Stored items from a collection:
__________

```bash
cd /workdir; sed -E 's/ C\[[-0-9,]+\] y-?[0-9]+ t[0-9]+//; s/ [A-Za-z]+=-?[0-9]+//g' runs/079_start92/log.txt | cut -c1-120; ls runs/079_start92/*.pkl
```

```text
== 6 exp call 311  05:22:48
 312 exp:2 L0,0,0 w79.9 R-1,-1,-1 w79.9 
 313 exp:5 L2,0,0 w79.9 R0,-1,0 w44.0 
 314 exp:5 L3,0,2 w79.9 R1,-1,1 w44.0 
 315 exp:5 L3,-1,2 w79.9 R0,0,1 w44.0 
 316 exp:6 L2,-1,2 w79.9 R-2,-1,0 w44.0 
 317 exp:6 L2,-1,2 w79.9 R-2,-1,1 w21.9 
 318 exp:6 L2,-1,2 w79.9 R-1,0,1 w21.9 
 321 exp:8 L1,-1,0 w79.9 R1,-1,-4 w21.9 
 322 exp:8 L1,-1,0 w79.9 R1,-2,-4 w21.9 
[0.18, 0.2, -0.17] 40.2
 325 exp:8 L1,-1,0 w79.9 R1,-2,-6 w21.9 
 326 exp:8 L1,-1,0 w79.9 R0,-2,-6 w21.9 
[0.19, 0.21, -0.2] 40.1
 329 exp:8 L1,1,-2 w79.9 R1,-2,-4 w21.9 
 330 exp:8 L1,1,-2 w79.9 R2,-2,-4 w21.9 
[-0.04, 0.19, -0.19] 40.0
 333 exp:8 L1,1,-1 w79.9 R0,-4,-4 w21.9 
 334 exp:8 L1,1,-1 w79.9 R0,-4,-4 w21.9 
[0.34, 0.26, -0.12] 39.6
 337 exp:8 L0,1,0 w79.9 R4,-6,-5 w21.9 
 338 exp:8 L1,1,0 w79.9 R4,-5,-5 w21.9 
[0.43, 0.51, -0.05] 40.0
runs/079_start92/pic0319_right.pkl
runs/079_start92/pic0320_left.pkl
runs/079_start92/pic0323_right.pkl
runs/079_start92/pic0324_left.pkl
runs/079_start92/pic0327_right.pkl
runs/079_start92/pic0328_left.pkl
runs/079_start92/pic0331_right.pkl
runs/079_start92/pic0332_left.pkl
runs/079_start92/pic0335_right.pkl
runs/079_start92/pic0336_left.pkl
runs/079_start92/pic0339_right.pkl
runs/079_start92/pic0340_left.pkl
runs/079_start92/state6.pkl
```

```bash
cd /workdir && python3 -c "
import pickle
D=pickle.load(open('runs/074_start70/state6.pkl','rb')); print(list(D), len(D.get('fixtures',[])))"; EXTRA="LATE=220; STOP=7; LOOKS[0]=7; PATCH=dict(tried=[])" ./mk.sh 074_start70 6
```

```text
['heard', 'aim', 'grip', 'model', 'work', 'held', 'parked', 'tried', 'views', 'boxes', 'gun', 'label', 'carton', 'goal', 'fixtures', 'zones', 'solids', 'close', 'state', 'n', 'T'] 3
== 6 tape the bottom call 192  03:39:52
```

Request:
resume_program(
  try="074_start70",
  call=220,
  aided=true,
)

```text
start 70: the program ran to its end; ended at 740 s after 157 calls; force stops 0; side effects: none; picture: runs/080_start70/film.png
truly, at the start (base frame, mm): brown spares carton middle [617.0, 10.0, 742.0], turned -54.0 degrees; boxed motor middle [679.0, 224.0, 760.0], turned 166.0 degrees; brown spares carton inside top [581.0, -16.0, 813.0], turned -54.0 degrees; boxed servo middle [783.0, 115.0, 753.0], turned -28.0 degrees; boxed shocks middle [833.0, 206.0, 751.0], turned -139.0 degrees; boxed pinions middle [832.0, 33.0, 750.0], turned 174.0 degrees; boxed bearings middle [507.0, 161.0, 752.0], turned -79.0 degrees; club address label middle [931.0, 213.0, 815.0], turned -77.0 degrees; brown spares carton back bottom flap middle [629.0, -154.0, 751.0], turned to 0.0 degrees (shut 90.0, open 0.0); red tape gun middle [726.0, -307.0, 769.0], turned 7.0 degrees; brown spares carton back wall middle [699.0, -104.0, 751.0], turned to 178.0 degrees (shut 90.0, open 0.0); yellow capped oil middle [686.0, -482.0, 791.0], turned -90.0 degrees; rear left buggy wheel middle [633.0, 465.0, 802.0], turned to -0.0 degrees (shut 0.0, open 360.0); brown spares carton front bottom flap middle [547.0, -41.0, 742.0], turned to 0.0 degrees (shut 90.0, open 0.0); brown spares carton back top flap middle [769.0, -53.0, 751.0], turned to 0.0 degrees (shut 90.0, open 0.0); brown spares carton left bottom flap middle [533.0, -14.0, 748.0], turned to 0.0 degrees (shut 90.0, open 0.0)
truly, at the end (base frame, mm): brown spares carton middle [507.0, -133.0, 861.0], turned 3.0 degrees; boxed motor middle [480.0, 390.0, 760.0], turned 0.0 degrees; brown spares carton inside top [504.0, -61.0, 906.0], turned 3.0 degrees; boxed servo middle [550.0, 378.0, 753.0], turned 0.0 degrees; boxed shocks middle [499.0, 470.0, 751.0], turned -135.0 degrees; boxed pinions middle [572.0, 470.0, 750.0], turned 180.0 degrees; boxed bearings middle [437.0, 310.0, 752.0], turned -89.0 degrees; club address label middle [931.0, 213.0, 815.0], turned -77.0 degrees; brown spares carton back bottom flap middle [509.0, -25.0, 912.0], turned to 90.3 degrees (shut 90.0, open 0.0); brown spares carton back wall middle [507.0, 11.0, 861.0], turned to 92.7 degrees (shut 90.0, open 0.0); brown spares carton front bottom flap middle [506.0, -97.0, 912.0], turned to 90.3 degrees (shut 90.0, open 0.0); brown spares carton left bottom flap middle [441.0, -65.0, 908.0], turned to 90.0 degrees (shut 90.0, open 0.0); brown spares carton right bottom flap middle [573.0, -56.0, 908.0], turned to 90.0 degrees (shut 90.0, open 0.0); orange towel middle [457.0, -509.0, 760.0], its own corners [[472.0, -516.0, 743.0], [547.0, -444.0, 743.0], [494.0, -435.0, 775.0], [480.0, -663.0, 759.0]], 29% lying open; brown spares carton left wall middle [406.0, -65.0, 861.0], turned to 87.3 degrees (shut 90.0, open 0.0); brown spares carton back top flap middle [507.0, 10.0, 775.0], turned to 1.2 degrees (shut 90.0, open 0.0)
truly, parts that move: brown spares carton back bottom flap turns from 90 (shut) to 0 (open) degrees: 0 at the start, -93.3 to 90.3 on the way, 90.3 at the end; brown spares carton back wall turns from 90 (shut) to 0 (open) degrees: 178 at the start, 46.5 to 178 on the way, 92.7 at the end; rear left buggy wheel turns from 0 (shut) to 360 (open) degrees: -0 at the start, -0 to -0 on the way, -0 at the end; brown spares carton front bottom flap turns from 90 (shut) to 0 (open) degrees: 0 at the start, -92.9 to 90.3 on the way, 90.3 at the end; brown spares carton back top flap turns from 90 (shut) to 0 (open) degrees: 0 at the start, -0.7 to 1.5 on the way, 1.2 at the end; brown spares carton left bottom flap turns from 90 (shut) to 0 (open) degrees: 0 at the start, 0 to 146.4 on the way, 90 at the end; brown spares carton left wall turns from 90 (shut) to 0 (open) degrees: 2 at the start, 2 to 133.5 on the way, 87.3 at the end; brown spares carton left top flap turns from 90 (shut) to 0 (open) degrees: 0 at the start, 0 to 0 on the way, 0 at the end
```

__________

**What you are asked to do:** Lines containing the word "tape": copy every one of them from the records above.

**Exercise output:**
== 6 tape the bottom call 192  03:39:52
truly, at the start (base frame, mm): brown spares carton middle [617.0, 10.0, 742.0], turned -54.0 degrees; boxed motor middle [679.0, 224.0, 760.0], turned 166.0 degrees; brown spares carton inside top [581.0, -16.0, 813.0], turned -54.0 degrees; boxed servo middle [783.0, 115.0, 753.0], turned -28.0 degrees; boxed shocks middle [833.0, 206.0, 751.0], turned -139.0 degrees; boxed pinions middle [832.0, 33.0, 750.0], turned 174.0 degrees; boxed bearings middle [507.0, 161.0, 752.0], turned -79.0 degrees; club address label middle [931.0, 213.0, 815.0], turned -77.0 degrees; brown spares carton back bottom flap middle [629.0, -154.0, 751.0], turned to 0.0 degrees (shut 90.0, open 0.0); red tape gun middle [726.0, -307.0, 769.0], turned 7.0 degrees; brown spares carton back wall middle [699.0, -104.0, 751.0], turned to 178.0 degrees (shut 90.0, open 0.0); yellow capped oil middle [686.0, -482.0, 791.0], turned -90.0 degrees; rear left buggy wheel middle [633.0, 465.0, 802.0], turned to -0.0 degrees (shut 0.0, open 360.0); brown spares carton front bottom flap middle [547.0, -41.0, 742.0], turned to 0.0 degrees (shut 90.0, open 0.0); brown spares carton back top flap middle [769.0, -53.0, 751.0], turned to 0.0 degrees (shut 90.0, open 0.0); brown spares carton left bottom flap middle [533.0, -14.0, 748.0], turned to 0.0 degrees (shut 90.0, open 0.0)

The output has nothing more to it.